Out-Law / Your Daily Need-To-Know

UK government tests whether 'online activity history' can serve to verify identity

Out-Law News | 26 Jul 2016 | 3:11 pm | 2 min. read

The UK government has tested whether internet users' "online activity history", including data from social networks, can be used to verify their identity when they use online public services.

The Government Digital Service (GDS) said that the testing, which took place between March and June this year, were part of the government's digital ID initiative 'Verify'. Verify has been looking at digitising customer ID verification processes that have traditionally required people to provide paper copies of bank statements, energy bills or other documentation to confirm their identity.

"We have been looking at projects that consider the use of different sources of activity history when proving an individual is who they say they are," Livia Ralph, industry engagement lead at the GDS, said. "This is because adding more data sources and a choice of methods will open up GOV.UK Verify to more people."

"Although the creation of many online accounts does not require details of a real identity at the point the account is set up, the accounts themselves are potentially a useful source of evidence that an identity has been active over time," she said.

The Post Office, Experian, Verizon, LexisNexis and Veridu all participated in the tests, which involved a series of one-to-one sessions with internet users of varying ages in the UK. Participants in the tests were able to "choose from a number of online accounts to prove their activity history", Ralph said.

"The overall reaction to using online accounts such as Facebook, PayPal, LinkedIn and others as part of the process of proving their identity was positive," Ralph said. "The younger the participant, the more likely they were to complete the task with ease. Users from the older demographic, while still completing the task, were more likely to raise privacy concerns or to be worried that their data would be used for purposes other than identity verification."

"Because we always operate within the identity assurance principles, any new data source or method for identity proofing would only be implemented by certified companies if a user gave their explicit and informed consent. And it would be one of many options certified companies give users to assert their identity," she said.

Ralph said that if data from social media accounts can be used for digital ID verification purposes then it could increase UK adults' use of Verify by 9% and by up to 38% in the case of 16-25 year olds.
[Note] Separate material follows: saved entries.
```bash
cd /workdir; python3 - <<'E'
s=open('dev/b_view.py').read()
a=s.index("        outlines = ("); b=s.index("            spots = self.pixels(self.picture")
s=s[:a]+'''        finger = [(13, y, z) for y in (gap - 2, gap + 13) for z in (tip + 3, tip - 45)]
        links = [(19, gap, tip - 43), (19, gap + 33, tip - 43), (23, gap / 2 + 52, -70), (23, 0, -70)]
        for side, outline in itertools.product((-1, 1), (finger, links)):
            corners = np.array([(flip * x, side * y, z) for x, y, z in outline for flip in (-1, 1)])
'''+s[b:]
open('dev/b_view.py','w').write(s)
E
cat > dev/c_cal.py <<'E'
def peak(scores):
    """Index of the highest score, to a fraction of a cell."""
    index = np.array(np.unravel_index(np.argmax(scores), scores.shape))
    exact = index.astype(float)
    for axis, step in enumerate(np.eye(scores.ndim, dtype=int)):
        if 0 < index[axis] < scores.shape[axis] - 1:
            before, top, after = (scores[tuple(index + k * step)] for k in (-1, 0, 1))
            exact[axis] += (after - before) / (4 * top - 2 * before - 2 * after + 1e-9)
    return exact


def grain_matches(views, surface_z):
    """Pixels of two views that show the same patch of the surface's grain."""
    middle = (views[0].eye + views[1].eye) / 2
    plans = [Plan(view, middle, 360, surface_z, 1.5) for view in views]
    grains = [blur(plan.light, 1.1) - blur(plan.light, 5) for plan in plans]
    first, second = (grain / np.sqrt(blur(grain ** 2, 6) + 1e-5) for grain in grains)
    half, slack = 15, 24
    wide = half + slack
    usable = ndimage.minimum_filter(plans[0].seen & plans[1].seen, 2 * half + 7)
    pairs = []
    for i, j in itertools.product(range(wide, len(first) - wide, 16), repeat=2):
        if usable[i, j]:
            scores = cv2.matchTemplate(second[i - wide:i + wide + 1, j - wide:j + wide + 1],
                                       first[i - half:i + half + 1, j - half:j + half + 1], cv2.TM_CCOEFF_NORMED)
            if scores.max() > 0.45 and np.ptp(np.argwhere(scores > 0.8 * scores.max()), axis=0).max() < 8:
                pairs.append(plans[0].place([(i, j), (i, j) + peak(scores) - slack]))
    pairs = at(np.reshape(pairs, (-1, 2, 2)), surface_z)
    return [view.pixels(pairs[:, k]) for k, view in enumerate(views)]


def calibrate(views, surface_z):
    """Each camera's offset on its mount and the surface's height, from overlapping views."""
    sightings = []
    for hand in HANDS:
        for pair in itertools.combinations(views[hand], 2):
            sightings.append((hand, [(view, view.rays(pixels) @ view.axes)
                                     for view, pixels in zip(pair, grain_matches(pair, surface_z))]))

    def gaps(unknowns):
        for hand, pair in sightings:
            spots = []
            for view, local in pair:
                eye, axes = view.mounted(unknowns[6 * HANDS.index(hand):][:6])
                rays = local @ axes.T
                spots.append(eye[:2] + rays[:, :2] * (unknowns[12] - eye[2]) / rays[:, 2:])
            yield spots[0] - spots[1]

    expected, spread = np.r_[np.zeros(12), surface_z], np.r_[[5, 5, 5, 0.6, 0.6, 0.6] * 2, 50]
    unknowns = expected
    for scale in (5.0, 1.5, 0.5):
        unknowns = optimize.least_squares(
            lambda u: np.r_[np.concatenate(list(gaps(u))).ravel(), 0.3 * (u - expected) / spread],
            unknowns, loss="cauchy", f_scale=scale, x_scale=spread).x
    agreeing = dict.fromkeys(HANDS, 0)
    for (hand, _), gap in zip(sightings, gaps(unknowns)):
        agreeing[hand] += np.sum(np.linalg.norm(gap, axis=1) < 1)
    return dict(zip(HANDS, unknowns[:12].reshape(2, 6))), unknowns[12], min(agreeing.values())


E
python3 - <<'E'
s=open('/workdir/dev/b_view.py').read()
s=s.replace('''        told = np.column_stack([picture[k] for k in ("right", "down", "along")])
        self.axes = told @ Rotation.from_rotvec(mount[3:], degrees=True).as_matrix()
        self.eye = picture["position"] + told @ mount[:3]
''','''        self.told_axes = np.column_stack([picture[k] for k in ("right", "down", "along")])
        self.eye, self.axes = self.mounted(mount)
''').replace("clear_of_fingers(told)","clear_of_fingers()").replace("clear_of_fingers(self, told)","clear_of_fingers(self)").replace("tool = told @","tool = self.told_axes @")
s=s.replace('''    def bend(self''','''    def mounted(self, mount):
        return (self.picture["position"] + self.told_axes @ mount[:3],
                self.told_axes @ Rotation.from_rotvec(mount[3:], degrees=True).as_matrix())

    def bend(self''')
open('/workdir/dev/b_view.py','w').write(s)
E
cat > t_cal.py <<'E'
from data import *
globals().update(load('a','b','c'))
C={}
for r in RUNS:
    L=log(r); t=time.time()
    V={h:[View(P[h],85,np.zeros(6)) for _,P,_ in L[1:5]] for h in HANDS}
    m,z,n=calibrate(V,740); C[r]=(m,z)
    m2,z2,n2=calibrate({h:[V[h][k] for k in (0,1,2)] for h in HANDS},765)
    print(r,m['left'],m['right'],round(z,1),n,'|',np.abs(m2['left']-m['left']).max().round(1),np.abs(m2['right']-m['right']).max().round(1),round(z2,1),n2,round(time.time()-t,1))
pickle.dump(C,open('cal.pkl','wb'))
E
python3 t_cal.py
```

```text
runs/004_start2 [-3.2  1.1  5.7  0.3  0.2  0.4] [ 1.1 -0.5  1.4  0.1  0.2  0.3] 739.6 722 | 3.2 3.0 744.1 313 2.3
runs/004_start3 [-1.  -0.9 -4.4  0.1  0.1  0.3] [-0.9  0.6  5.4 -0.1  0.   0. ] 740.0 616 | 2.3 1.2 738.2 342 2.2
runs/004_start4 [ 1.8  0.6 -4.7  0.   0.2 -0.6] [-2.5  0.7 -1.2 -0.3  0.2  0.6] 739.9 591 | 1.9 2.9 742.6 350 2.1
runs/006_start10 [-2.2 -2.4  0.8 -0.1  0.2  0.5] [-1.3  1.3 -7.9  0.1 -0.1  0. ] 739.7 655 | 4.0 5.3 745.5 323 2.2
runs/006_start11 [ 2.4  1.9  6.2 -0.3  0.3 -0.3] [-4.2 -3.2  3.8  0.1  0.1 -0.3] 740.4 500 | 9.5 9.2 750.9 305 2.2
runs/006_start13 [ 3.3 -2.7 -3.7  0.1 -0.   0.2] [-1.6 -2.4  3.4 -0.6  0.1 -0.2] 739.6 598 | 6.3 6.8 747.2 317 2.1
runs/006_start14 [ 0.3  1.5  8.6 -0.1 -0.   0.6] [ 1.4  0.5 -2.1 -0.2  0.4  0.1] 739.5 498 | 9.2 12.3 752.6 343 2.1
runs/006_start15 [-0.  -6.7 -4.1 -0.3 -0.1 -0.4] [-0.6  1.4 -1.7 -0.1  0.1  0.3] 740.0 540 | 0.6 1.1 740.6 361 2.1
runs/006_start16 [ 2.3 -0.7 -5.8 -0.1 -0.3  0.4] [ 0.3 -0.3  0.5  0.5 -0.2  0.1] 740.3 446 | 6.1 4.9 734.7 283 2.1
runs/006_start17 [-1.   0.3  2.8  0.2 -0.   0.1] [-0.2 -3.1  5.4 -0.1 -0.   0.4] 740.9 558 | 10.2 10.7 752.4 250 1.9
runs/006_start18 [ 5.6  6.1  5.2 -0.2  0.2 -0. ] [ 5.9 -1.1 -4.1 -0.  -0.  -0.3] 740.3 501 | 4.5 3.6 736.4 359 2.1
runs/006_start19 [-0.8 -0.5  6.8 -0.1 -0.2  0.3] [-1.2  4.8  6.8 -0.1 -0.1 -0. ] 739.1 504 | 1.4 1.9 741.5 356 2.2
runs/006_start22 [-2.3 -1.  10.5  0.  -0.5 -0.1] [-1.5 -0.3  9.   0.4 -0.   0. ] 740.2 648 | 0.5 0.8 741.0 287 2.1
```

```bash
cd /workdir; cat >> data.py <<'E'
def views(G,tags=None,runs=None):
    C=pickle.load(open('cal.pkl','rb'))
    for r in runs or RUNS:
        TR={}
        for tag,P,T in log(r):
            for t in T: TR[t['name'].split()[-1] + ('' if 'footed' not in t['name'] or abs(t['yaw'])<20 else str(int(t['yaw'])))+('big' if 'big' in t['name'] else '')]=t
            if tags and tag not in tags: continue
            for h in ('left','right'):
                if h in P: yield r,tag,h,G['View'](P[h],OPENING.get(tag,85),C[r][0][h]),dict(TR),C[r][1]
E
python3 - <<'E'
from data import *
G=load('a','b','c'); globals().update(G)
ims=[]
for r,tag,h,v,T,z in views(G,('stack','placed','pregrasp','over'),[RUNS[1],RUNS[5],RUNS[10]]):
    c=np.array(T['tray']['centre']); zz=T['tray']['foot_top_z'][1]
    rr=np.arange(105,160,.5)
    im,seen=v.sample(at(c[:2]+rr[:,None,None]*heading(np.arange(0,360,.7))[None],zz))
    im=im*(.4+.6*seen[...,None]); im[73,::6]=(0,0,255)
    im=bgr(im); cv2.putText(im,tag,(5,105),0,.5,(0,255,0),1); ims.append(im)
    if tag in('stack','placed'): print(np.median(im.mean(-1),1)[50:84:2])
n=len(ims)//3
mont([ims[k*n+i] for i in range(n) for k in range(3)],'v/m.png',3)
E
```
Under the Verify system, individuals using government online services choose a certified ID assurance provider with which to verify their identity. This involves answering security questions and entering a unique code sent to an individuals' mobile number, email address or issued in a call to their fixed-line telephone number.

When using government services online thereafter, government bodies are able to rely on the third party verifications of individuals' identities. The system is still in development but is aimed at streamlining the identity verification process for both government bodies and the public.

Last week Christopher Woolard, director of strategy and competition at the Financial Conduct Authority, said anti-money laundering and 'know your customer' regulations present no barrier to financial firms verifying the identity of customers via wholly digital processes.